Charles Dickens’ Extreme Vacation
Summer vacationers all over America right now are camping for a weekend, spending the afternoon at the pool, or if they are adventurous, going snorkeling. Most people probably are not embarking on a dangerous transatlantic voyage and leaving their children for a six-month tour of a foreign country, but that’s exactly what Charles Dickens and his wife, Catherine, did in 1841.

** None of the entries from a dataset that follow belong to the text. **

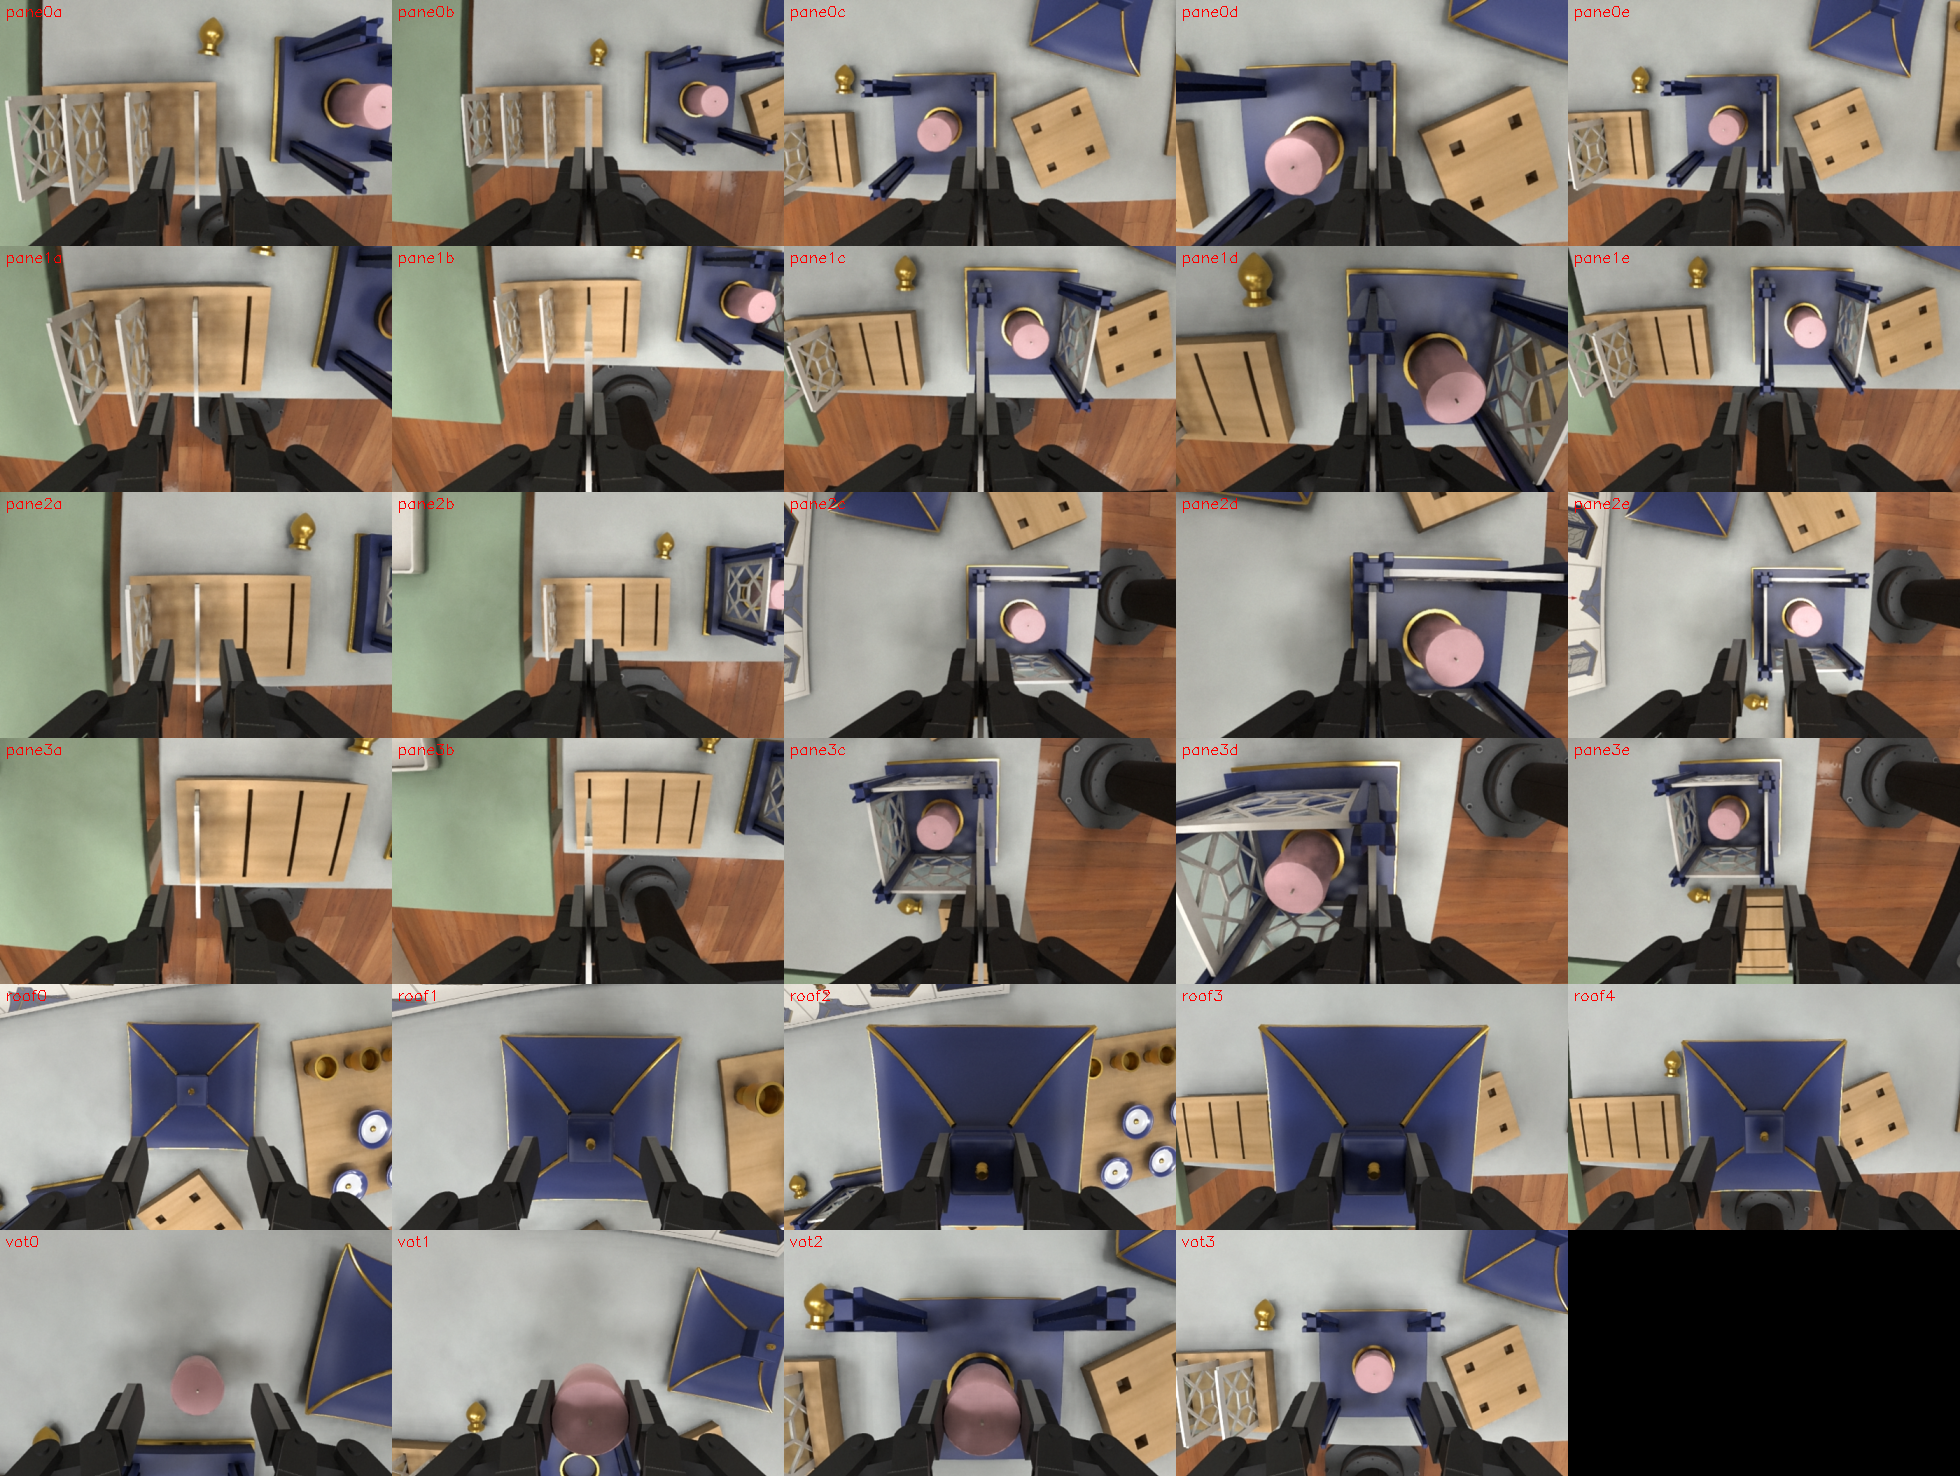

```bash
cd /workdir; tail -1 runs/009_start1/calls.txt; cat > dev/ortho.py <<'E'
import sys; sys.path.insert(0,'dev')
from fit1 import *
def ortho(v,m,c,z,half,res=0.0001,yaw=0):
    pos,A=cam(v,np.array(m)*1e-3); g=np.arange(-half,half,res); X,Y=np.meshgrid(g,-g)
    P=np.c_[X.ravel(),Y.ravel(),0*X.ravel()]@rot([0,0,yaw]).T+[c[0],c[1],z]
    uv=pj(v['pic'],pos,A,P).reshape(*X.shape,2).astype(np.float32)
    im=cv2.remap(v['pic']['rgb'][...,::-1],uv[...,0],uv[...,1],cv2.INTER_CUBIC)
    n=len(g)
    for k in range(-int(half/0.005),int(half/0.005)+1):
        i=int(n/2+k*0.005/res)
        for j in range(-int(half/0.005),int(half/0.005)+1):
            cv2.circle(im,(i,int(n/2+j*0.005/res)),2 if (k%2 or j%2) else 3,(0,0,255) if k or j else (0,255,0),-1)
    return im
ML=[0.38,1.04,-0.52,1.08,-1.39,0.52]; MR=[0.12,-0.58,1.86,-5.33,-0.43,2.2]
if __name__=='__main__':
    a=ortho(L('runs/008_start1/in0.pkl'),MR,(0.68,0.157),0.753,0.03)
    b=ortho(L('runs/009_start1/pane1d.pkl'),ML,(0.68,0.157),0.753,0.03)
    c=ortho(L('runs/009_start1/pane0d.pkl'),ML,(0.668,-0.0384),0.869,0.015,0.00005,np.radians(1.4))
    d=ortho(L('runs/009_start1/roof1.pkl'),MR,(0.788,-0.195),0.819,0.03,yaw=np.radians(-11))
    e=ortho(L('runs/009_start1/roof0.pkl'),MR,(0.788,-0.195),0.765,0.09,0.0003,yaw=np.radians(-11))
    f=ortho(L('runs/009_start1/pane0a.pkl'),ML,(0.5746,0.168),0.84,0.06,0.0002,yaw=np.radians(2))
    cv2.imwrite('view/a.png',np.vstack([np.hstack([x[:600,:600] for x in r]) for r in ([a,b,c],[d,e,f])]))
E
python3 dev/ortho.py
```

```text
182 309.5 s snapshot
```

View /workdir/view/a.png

Michael Slater’s critically-acclaimed biography Charles Dickens, now out in paperback, details the author’s nineteenth-century-style extreme vacation. A wooden-paddle steamer, the S.S. Britannia, took Charles and Catherine from Liverpool to Boston, running aground temporarily off Canada’s coast. After staying in Boston, they then traveled through Worcester, Massachusetts; Hartford, Connecticut; New York; Philadelphia; Washington, D.C.; Fredericksburg, Virginia; and Richmond, Virginia…all in just the first two months. The couple seems to have seen much of the United States through the windows or over the railings of steamboats, trains, canal boats, and stage-coaches. Their fellow passengers and they found the canal boat so uncomfortable that Dickens had to hypnotize one of the women to sleep. He also would have disagreed with Mark Twain about the wonders of the Mississippi after his subsequent steamboat trip.
Before the tour, Slater notes, Dickens “borrowed a copy of George Catlin’s Letters and Notes on the Manners, Customs, and Conditions of the North American Indians…He was evidently hoping to meet some Native Americans.” After only one chance encounter with Choctaw chief Pitchlynn, “he had romantically to imagine the Native Americans as they once picturesquely roamed in their ‘solitudes.’” Both the situation of the Native Americans and the African slaves disgusted him, and he shortened his stay in the South because of the latter.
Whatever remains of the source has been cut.